Le lendemain, ça ne va pas traîner. A neuf heures du matin on vient me chercher pour voir un monsieur qui m’attend chez le commandant. Quand j’arrive, le policier reste dehors et je me trouve devant une personne de près de soixante ans, vêtue de gris clair, cravatée de gris. Sur la table, un grand chapeau en feutre gris, genre cow-boy. Une grosse perle grise et bleu argent s’avance comme dans un écrin portée par la cravate. Cet homme maigre et sec ne manque pas d’une certaine élégance.

— Bonjour, Monsieur.

— Parlez-vous français ?

— Oui, Monsieur, je suis libanais d’origine. Je vois que vous avez des pièces d’or de cent pesos, je suis intéressé. En voulez-vous cinq cents pour chacune ?

— Non, six cent cinquante.

— Vous vous êtes mal renseigné, Monsieur ! Leur prix maximum par pièce est de cinq cent cinquante.

— Ecoutez, comme vous les prenez toutes, je vous les donne à six cents.

— Non, à cinq cent cinquante.

Bref, on tombe d’accord à cinq cent quatre-vingts. Marché conclu.

— Qué han dicho ? (Qu’avez-vous dit ?)

— Le marché est conclu, commandant, à cinq cent quatre-vingts. La vente se fera après midi.

Il part. Le commandant se lève et me dit :

— Très bien, alors combien pour moi ?

— Deux cent cinquante par pièce. Vous voyez, je vous donne deux fois et demie ce que vous vouliez gagner, cent pesos par pièce.

Il sourit et dit : « L’autre affaire ? »

— D’abord que le consul soit là après midi pour toucher l’argent. Quand il sera parti je te dirai la deuxième affaire.

— C’est donc vrai qu’il y en a une autre ?

— Tu as ma parole.

— Bien, ojalá (que ce soit vrai).

A deux heures, le consul et le Libanais sont là. Ce dernier me donne vingt mille huit cents pesos. J’en remets douze mille six cents au consul et huit mille deux cent quatre-vingts au commandant. Je signe un reçu au commandant comme quoi il m’a remis mes trente-six pièces de cent pesos en or. Nous restons seuls, le commandant et moi. Je lui raconte la scène de la Supérieure.

— Combien de perles ?

— Cinq à six cents.

— C’est une voleuse, cette Supérieure. Elle aurait dû te les rapporter ou te les faire envoyer, ou les remettre à la police. Je vais la dénoncer.

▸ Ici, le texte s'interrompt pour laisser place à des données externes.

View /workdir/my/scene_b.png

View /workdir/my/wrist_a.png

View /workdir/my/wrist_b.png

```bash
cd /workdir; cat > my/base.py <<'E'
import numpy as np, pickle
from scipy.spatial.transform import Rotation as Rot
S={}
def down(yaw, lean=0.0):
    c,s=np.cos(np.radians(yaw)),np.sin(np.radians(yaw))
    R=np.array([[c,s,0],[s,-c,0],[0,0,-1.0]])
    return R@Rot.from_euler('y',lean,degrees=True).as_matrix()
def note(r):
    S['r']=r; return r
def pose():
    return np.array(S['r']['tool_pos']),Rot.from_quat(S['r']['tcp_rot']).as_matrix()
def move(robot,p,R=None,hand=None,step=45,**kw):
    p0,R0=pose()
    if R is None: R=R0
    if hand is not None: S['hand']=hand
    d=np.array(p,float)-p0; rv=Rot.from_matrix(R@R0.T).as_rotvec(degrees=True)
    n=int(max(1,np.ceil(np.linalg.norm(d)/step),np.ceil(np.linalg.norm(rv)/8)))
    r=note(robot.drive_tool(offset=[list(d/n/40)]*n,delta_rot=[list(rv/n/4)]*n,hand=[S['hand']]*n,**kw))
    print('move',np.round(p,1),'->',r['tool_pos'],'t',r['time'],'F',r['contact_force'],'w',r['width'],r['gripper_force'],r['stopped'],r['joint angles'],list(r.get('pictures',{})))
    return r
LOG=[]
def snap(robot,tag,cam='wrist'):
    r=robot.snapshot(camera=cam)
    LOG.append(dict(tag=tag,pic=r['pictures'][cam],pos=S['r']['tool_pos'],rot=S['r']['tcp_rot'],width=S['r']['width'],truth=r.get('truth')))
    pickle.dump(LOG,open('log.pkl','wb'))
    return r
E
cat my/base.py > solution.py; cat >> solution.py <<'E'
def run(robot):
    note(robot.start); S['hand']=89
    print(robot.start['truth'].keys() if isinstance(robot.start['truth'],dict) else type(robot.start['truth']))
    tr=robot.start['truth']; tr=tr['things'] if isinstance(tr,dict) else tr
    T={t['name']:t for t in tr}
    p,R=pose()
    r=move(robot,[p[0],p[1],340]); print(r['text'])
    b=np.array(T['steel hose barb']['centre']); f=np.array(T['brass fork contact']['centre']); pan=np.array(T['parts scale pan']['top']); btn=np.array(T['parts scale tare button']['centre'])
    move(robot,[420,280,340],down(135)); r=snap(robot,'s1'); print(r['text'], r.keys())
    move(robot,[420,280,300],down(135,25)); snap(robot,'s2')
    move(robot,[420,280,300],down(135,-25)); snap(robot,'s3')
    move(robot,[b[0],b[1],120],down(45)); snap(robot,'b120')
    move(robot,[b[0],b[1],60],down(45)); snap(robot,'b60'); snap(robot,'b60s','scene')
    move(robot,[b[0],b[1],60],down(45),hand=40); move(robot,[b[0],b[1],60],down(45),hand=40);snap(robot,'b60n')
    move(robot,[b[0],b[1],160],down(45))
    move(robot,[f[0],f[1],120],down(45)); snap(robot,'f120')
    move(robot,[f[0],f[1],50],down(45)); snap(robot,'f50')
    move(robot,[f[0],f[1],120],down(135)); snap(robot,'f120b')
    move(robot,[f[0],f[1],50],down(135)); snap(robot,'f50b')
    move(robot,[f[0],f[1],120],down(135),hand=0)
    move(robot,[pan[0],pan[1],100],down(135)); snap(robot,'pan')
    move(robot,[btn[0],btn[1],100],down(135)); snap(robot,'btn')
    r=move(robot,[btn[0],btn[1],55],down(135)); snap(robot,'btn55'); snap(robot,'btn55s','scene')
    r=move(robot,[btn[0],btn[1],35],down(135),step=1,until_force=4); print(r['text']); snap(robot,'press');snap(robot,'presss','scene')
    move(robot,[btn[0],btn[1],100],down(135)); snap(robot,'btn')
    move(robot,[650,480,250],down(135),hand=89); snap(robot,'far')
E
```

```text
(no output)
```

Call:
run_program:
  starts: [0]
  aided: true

— Non, tu vas aller la voir et tu lui remettras une lettre de ma part, en français. Avant de parler de la lettre, tu demanderas qu’elle fasse venir l’Irlandaise.

— Je comprends : c’est l’Irlandaise qui doit lire ta lettre écrite en français et la lui traduire. Très bien. J’y vais.

— Attends la lettre.

— Ah, c’est vrai ! José, prépare la voiture avec deux policiers ! » crie-t-il par la porte entrouverte.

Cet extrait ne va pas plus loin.